John Kerry: Companies that quickly embrace green tech will clean up
The writer is the US special presidential envoy for climate
As we emerge from COP26 and take stock of our progress to avoid climate chaos, the world’s governments have committed to continue dramatically raising their ambition.
But to meet our goals, bold private-sector leadership is equally critical, in particular to decarbonise the industries where the transition to net zero emissions has barely begun. Solar and wind power alone cannot transform the global economy. Rapid progress in the so-called “hard-to-abate” sectors, including heavy industry and long-distance transportation, is also needed. These represent a third of global carbon emissions and, by 2050, could produce a majority.
A coalition of first-mover companies could harness their supply chains to scale up innovative breakthroughs, in turn driving down the cost of clean technologies in sectors where there are as yet no commercial alternatives to unabated fossil fuels.
The good news is that there has never been a better time to step up. In the US, the newly minted infrastructure bill makes historic investments in commercialising the clean technologies needed to reach net zero by 2050.
Leading companies are recognising the dual opportunity to take action on climate and seize competitive advantage. Like the proverbial cavalry, the first movers are coming. In Glasgow, we unveiled the First Movers Coalition, a partnership between the US state department and the World Economic Forum to provide a platform for leading global companies to fast-track clean energy innovation.
Already, 34 companies representing almost $6tn in market value have made ambitious pledges across steel, aviation, trucking and shipping. These are precise and verifiable purchasing commitments tailored to help innovators bring emerging clean technologies to market by 2030. While the pledges these companies made are small fractions of their total purchasing power, they are enormous compared with the current scale of clean technologies in these sectors.
Companies that make the First Movers Coalition steel commitment, for example, pledge that 10 per cent of their total steel purchases will be produced with virtually no carbon emissions by 2030. The first-ever shipment of fossil-free steel — using green hydrogen — only took place three months ago. But now major automakers and renewable energy companies — which use steel for wind and solar farms — have sent a powerful signal to investors and innovators to build many more clean steel plants that can sell to ready buyers.
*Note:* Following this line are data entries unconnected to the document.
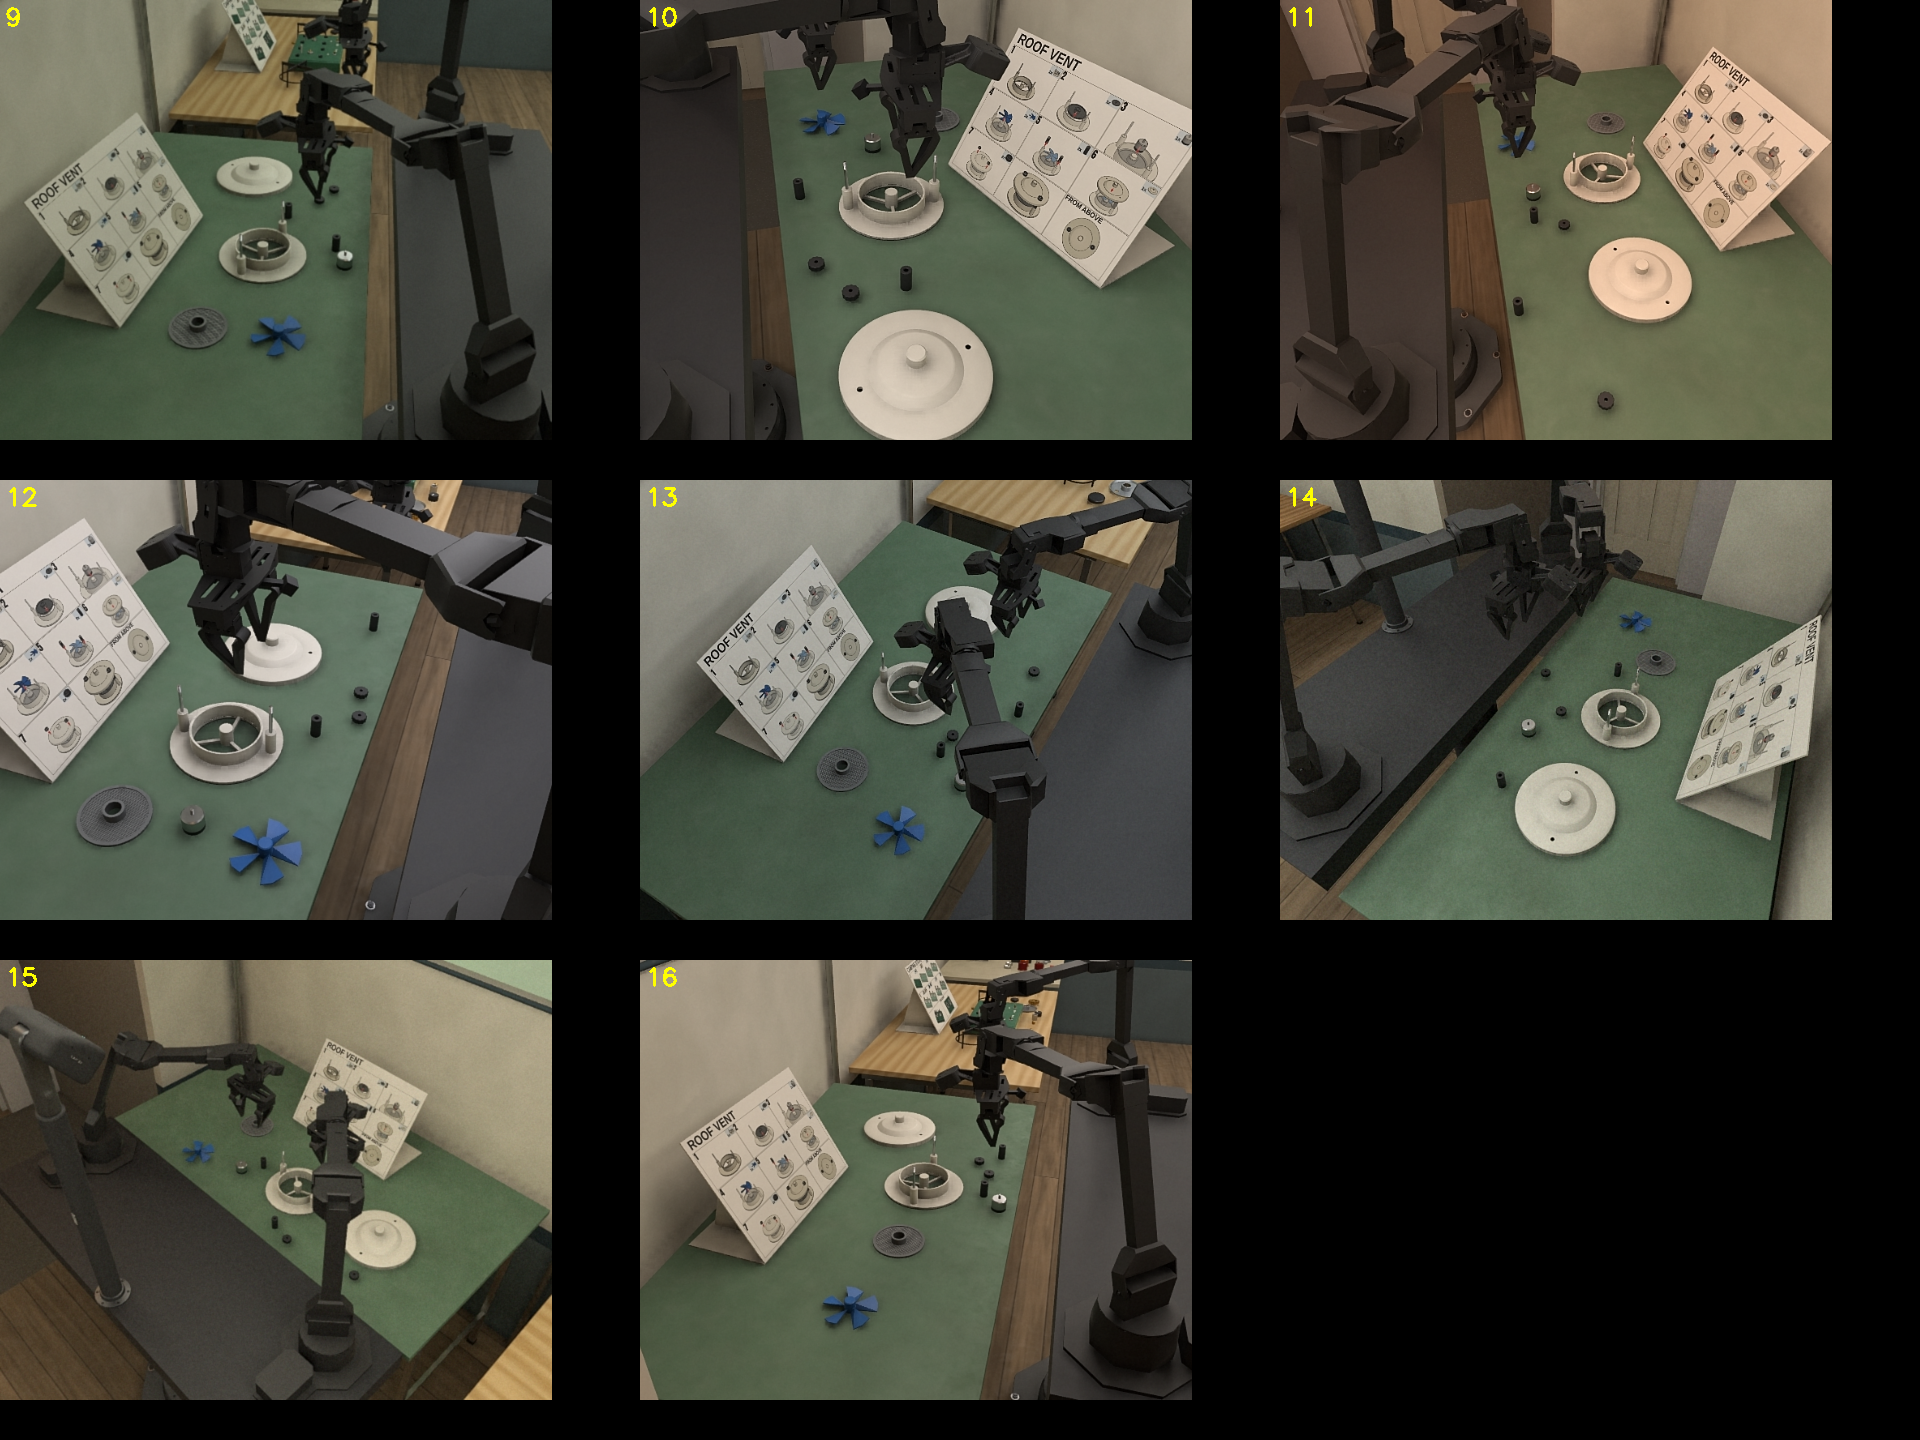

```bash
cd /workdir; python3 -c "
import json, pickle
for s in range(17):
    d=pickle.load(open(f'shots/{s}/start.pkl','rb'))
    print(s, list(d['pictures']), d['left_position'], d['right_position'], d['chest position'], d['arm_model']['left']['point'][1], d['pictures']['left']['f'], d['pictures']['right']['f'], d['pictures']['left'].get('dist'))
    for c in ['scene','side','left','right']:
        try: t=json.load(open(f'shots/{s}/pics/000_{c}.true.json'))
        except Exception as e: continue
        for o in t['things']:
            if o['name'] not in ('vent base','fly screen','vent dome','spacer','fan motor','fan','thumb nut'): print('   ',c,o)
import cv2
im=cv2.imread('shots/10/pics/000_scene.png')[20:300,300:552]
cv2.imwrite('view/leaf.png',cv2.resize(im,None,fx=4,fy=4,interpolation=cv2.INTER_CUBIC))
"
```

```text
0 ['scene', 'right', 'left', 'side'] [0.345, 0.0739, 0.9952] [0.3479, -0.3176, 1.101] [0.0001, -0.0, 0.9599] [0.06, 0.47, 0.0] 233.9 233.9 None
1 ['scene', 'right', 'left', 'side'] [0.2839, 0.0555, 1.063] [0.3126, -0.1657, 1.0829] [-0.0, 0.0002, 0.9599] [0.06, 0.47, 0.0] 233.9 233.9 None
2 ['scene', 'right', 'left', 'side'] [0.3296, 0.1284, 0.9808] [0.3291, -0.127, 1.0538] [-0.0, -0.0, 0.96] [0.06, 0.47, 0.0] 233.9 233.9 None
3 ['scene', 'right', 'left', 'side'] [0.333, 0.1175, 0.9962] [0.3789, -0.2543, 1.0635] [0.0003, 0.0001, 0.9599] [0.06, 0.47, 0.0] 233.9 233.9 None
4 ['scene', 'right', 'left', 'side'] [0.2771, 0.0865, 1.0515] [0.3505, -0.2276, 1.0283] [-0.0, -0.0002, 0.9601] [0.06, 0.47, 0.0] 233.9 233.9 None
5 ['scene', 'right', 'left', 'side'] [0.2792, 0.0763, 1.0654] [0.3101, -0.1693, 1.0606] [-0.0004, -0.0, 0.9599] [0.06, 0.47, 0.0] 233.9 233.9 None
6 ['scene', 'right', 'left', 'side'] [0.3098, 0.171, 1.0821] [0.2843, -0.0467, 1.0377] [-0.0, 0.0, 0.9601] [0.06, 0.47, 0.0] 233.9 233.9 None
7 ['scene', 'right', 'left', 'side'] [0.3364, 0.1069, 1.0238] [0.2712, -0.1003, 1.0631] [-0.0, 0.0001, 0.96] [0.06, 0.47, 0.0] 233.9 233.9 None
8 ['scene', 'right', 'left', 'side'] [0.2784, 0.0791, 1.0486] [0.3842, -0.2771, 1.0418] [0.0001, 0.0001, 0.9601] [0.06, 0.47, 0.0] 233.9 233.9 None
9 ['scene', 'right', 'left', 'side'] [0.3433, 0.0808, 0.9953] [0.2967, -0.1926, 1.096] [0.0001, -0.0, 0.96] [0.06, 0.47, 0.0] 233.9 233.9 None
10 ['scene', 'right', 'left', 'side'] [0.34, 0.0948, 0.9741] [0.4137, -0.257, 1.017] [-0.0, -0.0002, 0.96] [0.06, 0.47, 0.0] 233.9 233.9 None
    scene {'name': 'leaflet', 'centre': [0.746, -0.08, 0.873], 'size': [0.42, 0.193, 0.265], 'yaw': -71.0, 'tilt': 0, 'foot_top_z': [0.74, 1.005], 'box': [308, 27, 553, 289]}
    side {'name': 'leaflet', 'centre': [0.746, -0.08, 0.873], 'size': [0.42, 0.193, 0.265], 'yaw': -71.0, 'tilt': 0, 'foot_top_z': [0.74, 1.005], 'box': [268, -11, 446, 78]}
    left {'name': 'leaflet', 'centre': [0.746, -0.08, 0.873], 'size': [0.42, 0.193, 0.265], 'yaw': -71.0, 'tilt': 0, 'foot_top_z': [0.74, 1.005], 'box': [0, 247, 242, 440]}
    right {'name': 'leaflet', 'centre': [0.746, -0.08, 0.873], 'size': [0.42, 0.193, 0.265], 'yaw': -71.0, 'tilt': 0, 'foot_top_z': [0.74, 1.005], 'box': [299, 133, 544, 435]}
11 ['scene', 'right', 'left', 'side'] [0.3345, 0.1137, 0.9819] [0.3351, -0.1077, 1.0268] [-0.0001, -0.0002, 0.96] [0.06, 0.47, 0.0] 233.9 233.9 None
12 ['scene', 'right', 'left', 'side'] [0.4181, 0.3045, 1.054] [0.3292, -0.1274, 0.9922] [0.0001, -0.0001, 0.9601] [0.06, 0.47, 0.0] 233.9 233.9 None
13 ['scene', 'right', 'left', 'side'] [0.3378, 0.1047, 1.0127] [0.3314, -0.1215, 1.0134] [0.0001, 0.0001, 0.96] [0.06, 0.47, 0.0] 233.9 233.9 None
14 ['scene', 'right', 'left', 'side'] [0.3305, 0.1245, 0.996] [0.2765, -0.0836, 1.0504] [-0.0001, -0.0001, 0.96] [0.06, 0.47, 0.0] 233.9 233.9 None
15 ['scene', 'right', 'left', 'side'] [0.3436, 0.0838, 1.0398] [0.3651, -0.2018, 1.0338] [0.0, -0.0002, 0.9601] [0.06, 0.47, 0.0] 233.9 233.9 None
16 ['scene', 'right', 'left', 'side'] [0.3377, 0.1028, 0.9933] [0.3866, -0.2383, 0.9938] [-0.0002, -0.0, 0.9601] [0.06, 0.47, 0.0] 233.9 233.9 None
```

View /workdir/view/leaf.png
In aviation, companies have pledged to buy advanced technologies that can reduce lifecycle emissions by 85 per cent or more compared with conventional jet fuel, without any offsets. This is unprecedented. Major airlines as well as businesses that buy flights, such as the world’s largest technology and finance companies, have committed to displace 5 per cent of their jet fuel demand. They’ve sent a powerful demand signal for innovations, such as clean synthetic fuels, next-generation biofuels and zero-emission propulsion — all critical for a net zero transition.
Initially, these products may be expensive, but by meeting their purchasing commitments in this decade, first movers can bring emerging technologies to a commercial tipping point and ultimately wipe out any premium cost compared with the polluting options.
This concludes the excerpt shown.